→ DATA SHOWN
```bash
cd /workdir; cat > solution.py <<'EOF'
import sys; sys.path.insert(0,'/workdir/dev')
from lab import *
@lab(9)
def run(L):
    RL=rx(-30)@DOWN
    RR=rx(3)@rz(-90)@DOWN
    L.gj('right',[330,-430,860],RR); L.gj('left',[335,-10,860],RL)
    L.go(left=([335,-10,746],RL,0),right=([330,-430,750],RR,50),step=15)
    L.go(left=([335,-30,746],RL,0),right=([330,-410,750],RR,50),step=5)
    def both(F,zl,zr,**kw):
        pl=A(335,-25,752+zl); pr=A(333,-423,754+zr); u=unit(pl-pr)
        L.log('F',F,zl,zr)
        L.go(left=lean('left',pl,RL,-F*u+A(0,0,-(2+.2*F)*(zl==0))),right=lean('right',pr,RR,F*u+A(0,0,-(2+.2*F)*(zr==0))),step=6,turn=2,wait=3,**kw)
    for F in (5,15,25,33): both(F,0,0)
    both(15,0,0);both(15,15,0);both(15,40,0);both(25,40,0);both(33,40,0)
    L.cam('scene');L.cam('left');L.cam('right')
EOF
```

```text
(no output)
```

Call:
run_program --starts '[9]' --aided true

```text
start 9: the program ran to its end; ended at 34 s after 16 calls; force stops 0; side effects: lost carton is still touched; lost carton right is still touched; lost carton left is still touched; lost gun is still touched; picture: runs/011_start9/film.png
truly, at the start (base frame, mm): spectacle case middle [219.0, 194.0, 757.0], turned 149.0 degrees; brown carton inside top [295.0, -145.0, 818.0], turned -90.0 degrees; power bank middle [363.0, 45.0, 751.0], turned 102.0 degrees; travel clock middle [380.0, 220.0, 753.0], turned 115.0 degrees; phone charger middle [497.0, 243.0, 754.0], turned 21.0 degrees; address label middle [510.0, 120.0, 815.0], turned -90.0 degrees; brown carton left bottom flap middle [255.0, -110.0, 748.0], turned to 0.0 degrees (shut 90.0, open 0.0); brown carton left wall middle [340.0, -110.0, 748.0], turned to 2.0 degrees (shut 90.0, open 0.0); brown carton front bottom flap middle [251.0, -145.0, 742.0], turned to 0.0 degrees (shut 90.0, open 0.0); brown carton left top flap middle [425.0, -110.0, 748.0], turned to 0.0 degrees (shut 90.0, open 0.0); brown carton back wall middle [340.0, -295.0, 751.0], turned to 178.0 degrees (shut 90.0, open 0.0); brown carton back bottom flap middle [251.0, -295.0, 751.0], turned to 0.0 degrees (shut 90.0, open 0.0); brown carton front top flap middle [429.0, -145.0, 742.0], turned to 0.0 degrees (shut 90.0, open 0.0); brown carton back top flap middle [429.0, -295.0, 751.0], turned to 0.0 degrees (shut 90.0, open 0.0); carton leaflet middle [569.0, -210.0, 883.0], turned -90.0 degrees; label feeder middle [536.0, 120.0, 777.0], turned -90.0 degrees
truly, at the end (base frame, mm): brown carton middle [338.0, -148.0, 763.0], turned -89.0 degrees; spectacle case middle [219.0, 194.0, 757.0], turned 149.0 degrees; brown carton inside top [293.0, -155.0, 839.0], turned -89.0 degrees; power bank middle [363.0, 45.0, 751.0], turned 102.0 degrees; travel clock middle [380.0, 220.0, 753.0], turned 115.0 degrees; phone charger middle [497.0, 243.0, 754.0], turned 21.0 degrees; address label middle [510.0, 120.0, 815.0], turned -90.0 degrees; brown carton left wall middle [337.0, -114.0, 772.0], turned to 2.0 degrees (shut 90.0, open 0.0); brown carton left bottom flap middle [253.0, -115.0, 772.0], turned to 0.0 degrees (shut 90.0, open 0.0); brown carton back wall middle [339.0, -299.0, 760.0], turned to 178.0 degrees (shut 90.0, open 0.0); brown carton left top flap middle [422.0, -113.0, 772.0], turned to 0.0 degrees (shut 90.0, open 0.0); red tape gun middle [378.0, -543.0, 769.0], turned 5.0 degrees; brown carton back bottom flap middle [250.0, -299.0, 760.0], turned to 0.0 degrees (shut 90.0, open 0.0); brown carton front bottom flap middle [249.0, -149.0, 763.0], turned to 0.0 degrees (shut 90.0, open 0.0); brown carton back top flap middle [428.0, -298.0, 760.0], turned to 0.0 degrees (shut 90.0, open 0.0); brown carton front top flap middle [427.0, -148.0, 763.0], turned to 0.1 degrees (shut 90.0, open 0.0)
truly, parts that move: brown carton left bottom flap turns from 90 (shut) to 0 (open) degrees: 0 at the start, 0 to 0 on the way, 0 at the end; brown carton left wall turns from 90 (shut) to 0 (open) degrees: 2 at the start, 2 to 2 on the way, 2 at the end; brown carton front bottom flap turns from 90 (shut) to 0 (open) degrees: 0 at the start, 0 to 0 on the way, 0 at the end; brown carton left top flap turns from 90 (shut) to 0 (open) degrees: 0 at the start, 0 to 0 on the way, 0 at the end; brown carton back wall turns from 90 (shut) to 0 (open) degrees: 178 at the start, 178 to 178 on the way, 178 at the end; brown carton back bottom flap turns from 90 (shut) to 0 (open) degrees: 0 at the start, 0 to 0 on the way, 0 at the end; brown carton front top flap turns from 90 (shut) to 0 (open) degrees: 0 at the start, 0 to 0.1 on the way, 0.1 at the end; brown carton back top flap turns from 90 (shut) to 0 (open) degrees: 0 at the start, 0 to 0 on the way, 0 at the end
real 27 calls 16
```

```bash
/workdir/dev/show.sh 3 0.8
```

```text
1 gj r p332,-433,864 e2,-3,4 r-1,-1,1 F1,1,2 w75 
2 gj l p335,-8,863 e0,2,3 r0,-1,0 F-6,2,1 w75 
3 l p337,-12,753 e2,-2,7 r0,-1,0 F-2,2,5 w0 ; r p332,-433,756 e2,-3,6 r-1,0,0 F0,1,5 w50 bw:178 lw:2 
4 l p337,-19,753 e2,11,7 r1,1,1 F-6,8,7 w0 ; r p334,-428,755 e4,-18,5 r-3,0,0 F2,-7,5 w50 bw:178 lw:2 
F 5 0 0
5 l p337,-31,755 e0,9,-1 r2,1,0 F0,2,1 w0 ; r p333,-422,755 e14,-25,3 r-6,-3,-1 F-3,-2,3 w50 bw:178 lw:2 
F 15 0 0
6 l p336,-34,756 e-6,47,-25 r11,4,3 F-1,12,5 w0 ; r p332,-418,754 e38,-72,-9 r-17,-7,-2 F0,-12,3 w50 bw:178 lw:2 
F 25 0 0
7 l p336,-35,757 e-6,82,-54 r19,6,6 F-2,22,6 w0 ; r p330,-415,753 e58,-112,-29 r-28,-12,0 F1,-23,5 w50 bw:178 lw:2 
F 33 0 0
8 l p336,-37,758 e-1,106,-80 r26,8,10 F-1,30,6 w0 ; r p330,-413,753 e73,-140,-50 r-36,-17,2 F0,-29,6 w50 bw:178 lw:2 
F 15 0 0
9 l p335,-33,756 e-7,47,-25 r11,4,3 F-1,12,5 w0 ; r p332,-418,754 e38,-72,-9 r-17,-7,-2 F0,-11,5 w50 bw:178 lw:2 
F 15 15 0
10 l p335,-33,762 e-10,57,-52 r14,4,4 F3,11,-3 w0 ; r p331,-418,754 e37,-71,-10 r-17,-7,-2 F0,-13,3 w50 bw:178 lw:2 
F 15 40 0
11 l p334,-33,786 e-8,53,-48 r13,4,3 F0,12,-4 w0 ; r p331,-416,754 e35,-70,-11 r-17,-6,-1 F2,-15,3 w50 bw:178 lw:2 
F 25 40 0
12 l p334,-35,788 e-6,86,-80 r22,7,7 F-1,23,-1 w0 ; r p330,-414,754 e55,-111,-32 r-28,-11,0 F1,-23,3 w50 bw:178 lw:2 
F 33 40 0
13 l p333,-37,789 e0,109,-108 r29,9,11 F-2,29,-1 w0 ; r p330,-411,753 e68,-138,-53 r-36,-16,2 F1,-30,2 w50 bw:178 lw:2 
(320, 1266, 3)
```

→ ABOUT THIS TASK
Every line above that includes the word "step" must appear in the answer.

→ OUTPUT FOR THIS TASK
    L.go(left=([335,-10,746],RL,0),right=([330,-430,750],RR,50),step=15)
    L.go(left=([335,-30,746],RL,0),right=([330,-410,750],RR,50),step=5)
        L.go(left=lean('left',pl,RL,-F*u+A(0,0,-(2+.2*F)*(zl==0))),right=lean('right',pr,RR,F*u+A(0,0,-(2+.2*F)*(zr==0))),step=6,turn=2,wait=3,**kw)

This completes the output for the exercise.